Babcock & Wilcox: Spectacular Performance Continues – Image for illustrative purposes only (Image credits: Pexels)
Babcock & Wilcox Enterprises opened 2026 with financial results that surpassed both internal targets and analyst forecasts. The company, which supplies power generation equipment and emissions control systems to utilities and industrial clients, recorded revenue of $214.4 million for the first quarter. That figure represented a 44 percent increase from the same period a year earlier and reflected higher volumes on large-scale projects, including work tied to artificial intelligence infrastructure.
Revenue and Profitability Gains Stand Out
Adjusted earnings before interest, taxes, depreciation and amortization reached $16.1 million, a 296 percent rise from the prior year. Management attributed the improvement to stronger project execution and favorable margins across core operations. The company also reported a net loss for the quarter, driven largely by non-cash accounting adjustments related to stock warrants, yet adjusted net income from continuing operations turned positive at $2.2 million.
Core parts and services delivered the strongest first-quarter revenue in recent company history. Demand from coal-fired plants operating at higher capacity to support data center loads contributed to the increase. Investors responded positively, sending shares higher in the days following the earnings release.
Record Bookings and Pipeline Expansion Point to Sustained Momentum
New orders booked during the quarter totaled $2.5 billion, a dramatic increase from the comparable period in 2025. The total backlog climbed to $2.7 billion, while the global pipeline expanded 17 percent to more than $14 billion. A significant share of the new activity stems from power generation contracts linked to AI data centers, where hyperscale operators and independent power producers seek reliable, on-site capacity.

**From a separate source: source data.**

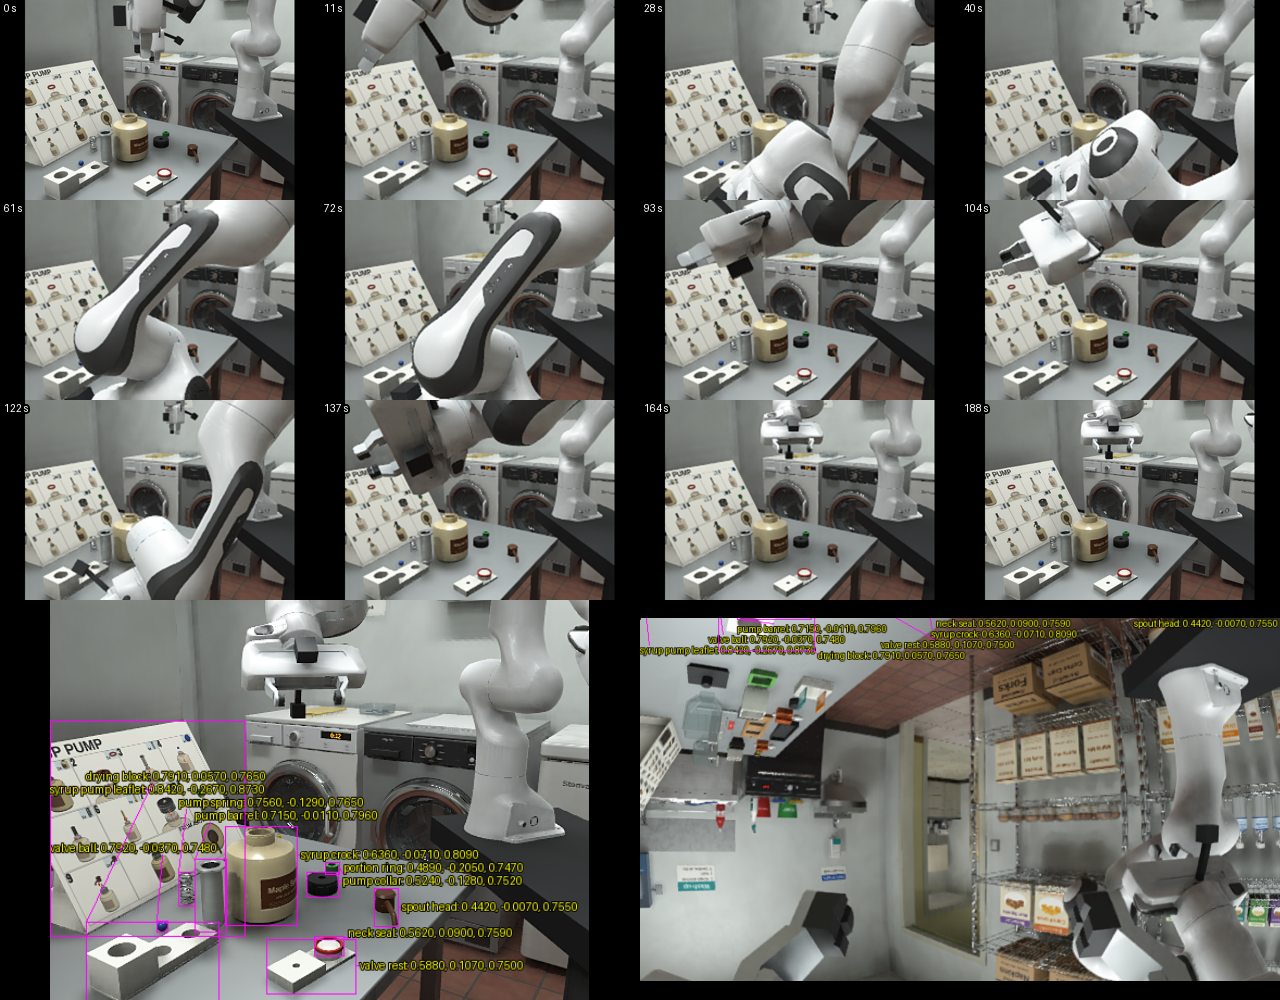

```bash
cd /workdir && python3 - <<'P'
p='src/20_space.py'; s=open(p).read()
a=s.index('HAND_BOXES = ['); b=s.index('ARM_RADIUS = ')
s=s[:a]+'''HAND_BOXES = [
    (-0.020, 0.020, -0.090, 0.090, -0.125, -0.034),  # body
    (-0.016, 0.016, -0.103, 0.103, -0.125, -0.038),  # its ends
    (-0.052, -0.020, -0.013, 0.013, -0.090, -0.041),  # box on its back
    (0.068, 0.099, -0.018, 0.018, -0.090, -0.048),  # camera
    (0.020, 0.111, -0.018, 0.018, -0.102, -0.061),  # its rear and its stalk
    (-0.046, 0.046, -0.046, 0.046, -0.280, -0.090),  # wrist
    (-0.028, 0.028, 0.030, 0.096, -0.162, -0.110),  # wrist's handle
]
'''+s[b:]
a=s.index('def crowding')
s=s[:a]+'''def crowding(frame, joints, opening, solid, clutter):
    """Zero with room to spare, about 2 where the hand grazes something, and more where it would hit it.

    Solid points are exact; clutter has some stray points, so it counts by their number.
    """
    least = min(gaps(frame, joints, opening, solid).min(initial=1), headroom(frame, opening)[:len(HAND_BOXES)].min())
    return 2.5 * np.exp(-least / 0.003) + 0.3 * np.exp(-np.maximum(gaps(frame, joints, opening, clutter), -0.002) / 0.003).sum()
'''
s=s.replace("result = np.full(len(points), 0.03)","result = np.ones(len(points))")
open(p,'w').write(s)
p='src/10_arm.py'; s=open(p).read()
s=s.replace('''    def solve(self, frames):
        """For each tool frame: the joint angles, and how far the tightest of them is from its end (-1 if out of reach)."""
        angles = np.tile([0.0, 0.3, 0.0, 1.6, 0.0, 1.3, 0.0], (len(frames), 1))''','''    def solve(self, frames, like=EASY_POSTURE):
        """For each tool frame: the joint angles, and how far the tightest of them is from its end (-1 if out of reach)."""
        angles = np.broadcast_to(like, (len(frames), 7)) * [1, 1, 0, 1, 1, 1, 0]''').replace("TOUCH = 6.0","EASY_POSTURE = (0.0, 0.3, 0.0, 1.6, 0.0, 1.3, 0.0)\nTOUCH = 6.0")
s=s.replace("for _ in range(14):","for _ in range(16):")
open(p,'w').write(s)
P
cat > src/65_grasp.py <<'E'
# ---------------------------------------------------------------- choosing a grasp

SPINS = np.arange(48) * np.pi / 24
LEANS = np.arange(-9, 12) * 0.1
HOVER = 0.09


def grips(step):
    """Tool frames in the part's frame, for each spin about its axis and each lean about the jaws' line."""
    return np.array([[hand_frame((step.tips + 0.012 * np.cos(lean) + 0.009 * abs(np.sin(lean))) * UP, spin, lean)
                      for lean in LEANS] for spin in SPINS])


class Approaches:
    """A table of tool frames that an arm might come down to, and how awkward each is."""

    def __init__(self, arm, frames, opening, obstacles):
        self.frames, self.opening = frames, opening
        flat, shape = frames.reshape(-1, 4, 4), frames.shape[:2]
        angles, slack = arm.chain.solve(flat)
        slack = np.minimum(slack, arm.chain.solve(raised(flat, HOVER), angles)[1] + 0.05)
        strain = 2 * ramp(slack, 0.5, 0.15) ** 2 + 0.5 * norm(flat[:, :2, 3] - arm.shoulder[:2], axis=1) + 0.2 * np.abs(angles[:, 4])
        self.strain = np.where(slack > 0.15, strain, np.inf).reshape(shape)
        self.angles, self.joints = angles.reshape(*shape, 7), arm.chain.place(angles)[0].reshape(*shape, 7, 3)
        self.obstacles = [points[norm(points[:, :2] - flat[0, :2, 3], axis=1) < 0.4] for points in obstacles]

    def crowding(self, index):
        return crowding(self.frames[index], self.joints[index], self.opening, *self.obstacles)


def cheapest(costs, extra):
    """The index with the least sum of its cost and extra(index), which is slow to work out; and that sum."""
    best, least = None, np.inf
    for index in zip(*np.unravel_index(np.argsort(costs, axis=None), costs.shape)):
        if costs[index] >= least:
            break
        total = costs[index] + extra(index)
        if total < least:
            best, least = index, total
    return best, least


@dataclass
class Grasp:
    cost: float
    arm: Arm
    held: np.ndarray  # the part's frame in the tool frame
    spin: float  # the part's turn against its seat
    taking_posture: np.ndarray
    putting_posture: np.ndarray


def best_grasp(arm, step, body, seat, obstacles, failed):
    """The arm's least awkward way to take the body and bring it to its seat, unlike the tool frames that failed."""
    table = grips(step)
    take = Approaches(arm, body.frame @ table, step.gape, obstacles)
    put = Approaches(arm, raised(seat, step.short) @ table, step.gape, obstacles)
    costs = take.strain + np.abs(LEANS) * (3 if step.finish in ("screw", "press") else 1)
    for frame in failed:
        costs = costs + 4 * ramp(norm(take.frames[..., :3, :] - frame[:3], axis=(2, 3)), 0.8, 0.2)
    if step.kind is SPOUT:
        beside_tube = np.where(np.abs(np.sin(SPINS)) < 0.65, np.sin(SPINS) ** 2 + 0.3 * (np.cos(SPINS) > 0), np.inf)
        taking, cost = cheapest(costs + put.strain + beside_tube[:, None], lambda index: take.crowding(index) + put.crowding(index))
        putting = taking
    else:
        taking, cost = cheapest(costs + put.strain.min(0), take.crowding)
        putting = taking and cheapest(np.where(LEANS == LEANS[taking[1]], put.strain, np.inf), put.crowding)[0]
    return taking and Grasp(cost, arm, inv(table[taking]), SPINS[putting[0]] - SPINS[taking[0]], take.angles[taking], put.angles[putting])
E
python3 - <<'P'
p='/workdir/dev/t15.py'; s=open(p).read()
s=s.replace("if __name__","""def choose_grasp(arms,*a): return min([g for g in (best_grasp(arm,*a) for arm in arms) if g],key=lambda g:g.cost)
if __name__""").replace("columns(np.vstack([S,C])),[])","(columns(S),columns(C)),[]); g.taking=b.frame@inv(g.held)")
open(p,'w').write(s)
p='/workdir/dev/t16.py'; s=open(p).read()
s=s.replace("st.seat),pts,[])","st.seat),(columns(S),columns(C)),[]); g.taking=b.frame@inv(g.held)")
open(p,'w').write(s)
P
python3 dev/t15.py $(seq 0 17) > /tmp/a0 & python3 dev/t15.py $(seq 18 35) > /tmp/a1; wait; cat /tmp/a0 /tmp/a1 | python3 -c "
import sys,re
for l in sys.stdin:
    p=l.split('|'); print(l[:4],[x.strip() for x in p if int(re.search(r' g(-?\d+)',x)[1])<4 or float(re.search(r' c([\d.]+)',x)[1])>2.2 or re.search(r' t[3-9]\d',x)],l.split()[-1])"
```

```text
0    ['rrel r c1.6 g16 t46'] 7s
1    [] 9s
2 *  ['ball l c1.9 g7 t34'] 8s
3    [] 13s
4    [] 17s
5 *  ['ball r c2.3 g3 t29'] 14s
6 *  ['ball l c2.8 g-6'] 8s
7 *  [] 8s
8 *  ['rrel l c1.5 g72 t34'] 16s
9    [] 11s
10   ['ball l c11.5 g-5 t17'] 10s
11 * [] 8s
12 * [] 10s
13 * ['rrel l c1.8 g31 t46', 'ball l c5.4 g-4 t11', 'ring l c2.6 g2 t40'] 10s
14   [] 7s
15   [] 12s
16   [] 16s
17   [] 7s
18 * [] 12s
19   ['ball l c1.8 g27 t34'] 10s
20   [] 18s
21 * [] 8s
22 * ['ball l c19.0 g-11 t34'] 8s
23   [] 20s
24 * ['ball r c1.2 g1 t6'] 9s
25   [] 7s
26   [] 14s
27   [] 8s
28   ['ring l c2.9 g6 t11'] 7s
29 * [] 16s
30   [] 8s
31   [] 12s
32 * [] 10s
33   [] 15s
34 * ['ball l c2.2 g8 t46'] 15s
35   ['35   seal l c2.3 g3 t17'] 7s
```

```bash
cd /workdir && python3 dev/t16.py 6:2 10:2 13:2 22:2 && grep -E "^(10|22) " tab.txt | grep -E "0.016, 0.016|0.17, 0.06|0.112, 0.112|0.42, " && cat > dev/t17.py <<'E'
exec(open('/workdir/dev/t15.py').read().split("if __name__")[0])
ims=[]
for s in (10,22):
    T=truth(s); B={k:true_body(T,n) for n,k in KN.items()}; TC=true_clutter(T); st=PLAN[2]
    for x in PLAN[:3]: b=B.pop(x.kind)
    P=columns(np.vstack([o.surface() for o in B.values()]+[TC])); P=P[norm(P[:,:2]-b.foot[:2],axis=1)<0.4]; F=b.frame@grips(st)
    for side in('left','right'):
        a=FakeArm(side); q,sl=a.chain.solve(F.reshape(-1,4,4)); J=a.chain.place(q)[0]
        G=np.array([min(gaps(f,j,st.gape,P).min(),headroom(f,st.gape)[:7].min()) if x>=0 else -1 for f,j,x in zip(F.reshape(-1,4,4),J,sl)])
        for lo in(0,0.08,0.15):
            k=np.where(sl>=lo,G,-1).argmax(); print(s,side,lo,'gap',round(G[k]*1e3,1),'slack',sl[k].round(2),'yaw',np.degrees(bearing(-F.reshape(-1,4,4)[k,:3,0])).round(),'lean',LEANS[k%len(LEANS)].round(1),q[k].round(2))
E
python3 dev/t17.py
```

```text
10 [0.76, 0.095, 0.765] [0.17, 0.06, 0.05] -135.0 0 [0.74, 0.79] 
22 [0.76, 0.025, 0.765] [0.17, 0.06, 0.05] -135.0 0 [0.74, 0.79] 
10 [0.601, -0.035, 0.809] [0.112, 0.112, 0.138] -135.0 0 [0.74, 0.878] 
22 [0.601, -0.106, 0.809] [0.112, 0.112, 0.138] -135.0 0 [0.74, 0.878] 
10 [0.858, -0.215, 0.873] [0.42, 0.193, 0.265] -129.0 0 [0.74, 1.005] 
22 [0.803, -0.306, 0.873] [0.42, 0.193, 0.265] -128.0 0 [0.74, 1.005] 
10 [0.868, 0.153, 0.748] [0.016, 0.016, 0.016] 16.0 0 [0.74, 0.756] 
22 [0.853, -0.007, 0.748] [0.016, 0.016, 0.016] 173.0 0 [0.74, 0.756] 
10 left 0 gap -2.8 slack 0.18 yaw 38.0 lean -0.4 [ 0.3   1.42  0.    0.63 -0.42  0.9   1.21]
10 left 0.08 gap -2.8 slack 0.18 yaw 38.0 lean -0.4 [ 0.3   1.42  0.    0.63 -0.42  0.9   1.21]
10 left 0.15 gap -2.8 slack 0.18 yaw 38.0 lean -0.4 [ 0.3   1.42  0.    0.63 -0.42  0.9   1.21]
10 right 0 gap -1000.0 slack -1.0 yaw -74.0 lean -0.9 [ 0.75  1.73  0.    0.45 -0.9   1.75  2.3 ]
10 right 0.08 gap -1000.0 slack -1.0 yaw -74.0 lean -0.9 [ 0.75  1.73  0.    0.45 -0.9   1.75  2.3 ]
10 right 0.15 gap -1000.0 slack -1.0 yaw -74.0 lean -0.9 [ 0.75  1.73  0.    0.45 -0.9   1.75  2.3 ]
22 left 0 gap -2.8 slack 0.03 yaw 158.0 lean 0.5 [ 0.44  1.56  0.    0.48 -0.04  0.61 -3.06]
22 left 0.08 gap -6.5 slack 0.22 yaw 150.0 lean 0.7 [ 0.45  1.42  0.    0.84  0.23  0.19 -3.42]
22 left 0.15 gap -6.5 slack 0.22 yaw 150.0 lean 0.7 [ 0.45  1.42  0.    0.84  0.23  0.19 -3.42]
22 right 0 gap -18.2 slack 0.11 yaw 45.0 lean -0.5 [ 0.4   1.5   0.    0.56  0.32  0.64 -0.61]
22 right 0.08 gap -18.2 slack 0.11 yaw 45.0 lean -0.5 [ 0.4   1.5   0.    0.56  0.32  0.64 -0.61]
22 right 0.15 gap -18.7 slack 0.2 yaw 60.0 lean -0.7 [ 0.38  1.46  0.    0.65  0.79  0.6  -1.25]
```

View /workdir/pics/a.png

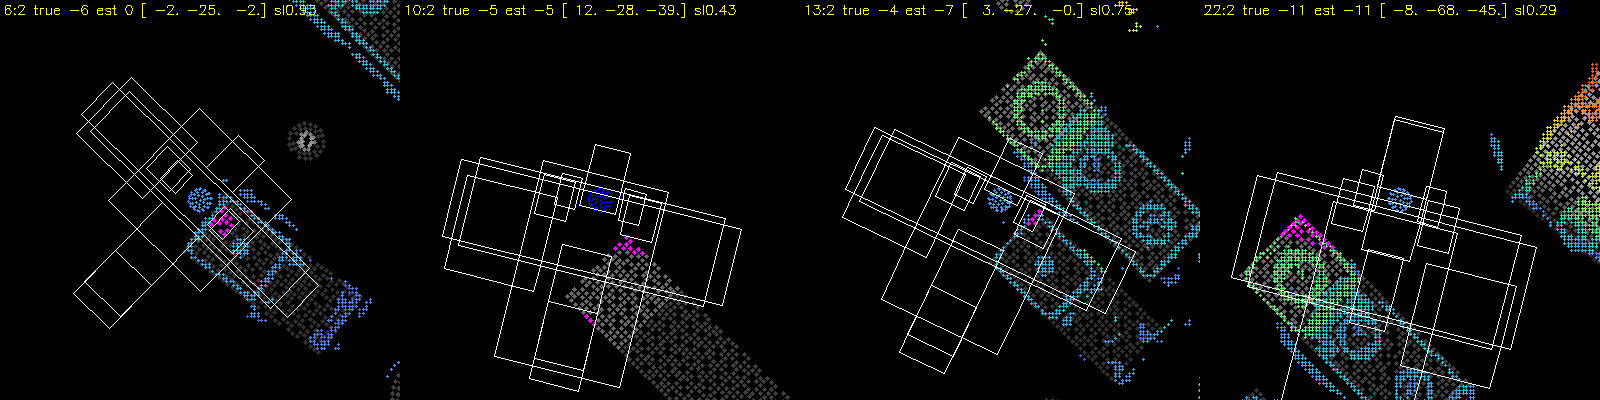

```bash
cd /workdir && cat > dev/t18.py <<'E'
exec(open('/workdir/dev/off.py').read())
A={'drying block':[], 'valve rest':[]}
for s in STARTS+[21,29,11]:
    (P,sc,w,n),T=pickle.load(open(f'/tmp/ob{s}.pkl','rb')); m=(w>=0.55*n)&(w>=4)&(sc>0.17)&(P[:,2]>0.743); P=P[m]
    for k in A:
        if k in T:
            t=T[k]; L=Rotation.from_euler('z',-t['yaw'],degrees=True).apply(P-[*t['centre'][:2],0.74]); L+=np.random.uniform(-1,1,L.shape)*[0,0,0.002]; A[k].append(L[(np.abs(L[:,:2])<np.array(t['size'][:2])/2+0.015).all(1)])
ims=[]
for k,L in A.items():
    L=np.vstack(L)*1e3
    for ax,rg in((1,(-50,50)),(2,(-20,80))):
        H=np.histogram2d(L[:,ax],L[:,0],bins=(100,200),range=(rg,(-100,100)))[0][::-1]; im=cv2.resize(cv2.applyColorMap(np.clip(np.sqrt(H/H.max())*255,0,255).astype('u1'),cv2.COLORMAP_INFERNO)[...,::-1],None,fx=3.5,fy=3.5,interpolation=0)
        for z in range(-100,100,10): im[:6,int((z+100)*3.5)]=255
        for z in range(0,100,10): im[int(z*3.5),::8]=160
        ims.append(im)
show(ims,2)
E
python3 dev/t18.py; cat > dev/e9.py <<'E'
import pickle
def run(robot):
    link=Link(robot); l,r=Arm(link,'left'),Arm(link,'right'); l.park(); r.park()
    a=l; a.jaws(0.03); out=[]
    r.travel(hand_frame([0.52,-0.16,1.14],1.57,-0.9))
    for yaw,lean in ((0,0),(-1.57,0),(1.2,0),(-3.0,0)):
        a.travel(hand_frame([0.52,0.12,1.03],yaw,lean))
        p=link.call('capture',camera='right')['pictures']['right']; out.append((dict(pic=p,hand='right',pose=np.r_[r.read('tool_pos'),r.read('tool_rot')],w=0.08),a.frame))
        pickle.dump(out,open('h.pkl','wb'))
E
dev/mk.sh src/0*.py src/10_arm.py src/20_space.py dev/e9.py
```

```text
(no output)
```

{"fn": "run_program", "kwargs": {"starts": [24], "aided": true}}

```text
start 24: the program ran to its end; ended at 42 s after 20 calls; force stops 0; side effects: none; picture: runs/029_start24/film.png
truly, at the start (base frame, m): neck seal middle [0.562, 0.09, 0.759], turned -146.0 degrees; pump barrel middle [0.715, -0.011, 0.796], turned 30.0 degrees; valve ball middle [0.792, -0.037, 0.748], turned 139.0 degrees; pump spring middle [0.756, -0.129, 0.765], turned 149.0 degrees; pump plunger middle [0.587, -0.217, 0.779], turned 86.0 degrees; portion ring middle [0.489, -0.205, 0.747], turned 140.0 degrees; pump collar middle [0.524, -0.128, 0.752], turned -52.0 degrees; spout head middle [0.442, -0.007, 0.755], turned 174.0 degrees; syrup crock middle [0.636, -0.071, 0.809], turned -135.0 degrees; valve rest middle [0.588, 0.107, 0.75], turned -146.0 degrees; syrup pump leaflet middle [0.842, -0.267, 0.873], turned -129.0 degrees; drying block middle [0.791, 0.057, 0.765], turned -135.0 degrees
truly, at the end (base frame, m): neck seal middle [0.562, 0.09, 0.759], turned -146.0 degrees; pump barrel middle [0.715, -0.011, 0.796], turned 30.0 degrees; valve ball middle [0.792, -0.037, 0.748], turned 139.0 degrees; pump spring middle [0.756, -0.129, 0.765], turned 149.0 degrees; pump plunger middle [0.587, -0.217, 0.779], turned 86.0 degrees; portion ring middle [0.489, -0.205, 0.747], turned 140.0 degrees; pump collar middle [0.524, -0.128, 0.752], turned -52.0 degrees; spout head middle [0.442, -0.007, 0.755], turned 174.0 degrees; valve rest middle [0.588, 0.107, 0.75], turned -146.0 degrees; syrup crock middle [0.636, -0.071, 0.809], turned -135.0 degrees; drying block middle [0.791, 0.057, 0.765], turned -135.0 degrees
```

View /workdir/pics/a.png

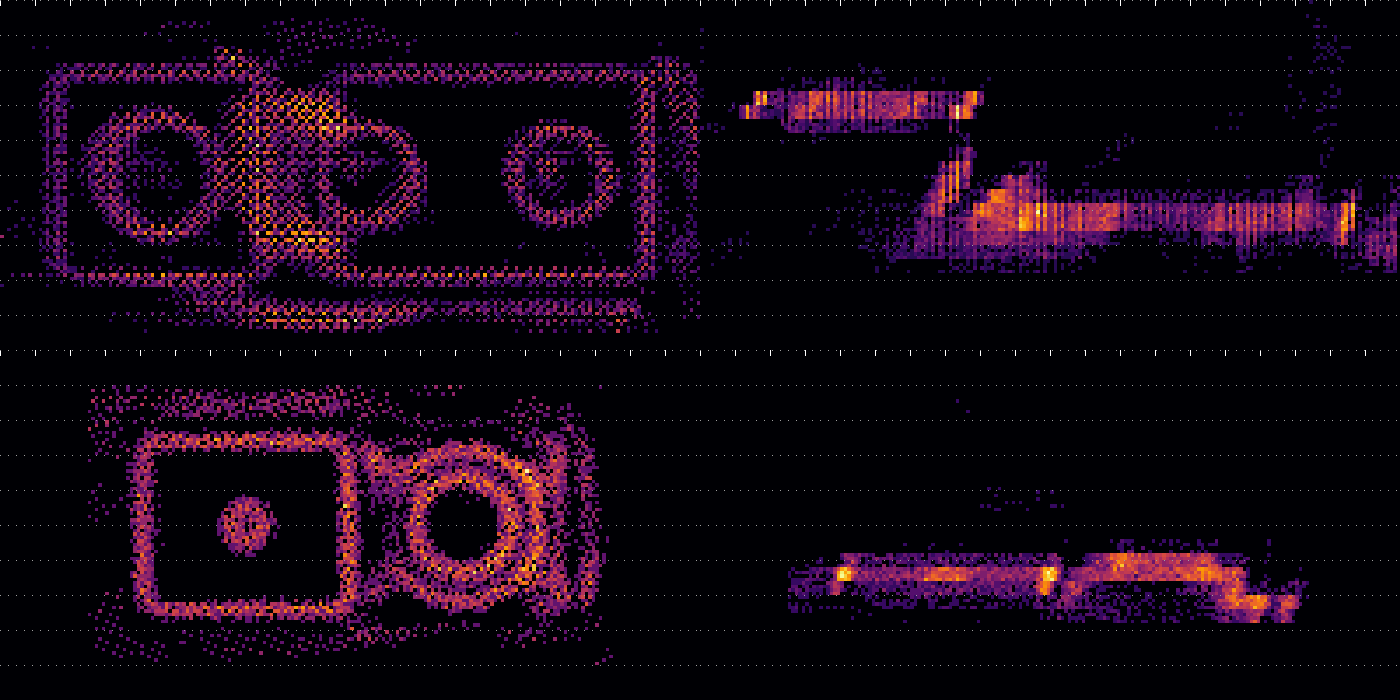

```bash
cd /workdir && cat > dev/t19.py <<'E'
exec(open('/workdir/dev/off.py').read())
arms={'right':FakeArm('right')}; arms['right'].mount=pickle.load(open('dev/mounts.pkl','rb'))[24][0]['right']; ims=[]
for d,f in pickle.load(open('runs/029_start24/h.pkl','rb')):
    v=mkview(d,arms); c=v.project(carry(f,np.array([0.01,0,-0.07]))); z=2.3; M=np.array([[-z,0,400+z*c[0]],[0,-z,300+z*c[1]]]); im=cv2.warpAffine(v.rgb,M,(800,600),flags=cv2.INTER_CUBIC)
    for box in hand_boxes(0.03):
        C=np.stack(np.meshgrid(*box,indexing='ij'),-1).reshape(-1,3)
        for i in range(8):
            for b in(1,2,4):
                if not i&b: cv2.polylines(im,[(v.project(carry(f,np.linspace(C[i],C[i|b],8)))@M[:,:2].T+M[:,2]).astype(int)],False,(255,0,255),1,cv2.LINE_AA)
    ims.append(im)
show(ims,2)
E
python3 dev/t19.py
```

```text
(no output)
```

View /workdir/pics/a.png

One notable development involved a full notice to proceed on a multi-billion-dollar design-build project with Base Electron, an independent power producer focused on serving AI facilities. Company leaders described ongoing discussions with both utilities and technology firms as evidence that demand for flexible generation solutions continues to accelerate.
Balance Sheet Strengthens as Debt Reduction Continues
Net debt fell to $42.4 million by the end of the quarter, bringing leverage below one times trailing twelve-month adjusted EBITDA. The company continued open-market purchases of its December 2026 bonds and stated plans to retire the remaining balance in a timely manner. These steps improve financial flexibility and position the firm to fund additional manufacturing capacity and technology development.
Management also announced a proposed public offering of common stock, with proceeds earmarked for project-related working capital, capacity expansion, and general corporate purposes. The move aligns with efforts to support growth initiatives such as BrightLoop chemical looping technology and aftermarket acquisitions.
Key Takeaways
- Revenue rose 44 percent year over year to $214.4 million, exceeding consensus estimates.
- Adjusted EBITDA increased nearly fourfold to $16.1 million.
- Bookings reached $2.5 billion while the pipeline surpassed $14 billion.
- Net debt declined to $42.4 million, improving the balance sheet profile.
- AI data center demand emerged as a major driver alongside traditional utility and industrial work.
With a strengthened backlog and continued focus on high-growth power applications, Babcock & Wilcox enters the remainder of 2026 with visible momentum. The combination of operational execution and expanding market opportunities suggests the company is well placed to maintain its recent trajectory, provided project milestones remain on schedule.